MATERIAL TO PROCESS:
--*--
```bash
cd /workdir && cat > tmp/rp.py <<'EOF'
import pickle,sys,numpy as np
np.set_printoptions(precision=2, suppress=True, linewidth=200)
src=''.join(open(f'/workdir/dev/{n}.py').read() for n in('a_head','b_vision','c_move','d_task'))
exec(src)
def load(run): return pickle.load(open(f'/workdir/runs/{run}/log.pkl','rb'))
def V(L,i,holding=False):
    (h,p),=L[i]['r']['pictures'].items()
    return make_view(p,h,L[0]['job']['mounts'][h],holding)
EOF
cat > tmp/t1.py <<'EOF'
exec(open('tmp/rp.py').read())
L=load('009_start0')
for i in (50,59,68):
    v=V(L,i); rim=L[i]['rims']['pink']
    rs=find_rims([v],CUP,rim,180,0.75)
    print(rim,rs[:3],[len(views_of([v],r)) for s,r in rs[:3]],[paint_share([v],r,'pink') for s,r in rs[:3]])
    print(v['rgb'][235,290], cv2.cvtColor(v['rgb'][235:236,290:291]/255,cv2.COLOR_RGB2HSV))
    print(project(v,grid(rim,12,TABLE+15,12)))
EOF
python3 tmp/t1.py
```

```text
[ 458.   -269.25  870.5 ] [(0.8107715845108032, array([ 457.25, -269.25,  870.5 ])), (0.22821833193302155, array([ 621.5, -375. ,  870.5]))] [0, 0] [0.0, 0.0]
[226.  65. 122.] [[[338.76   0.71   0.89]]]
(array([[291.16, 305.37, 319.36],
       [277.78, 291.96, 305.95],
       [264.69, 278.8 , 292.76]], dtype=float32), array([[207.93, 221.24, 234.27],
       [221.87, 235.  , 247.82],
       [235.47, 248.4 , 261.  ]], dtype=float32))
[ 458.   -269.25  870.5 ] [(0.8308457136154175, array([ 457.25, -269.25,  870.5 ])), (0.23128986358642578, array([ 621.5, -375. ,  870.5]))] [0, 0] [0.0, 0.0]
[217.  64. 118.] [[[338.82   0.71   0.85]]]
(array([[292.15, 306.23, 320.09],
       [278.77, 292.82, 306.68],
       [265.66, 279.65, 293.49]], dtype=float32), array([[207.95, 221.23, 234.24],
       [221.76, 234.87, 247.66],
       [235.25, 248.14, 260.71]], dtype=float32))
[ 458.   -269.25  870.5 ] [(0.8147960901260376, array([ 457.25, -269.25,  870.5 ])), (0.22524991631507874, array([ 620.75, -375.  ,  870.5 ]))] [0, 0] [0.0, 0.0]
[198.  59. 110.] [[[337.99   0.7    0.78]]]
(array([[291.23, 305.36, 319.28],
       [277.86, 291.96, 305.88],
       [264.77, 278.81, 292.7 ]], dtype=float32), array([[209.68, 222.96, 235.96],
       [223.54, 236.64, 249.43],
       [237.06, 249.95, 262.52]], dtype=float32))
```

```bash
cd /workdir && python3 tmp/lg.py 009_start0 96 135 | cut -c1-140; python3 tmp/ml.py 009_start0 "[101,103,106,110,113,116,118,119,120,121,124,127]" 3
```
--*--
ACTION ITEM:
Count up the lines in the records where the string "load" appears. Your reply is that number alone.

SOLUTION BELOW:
2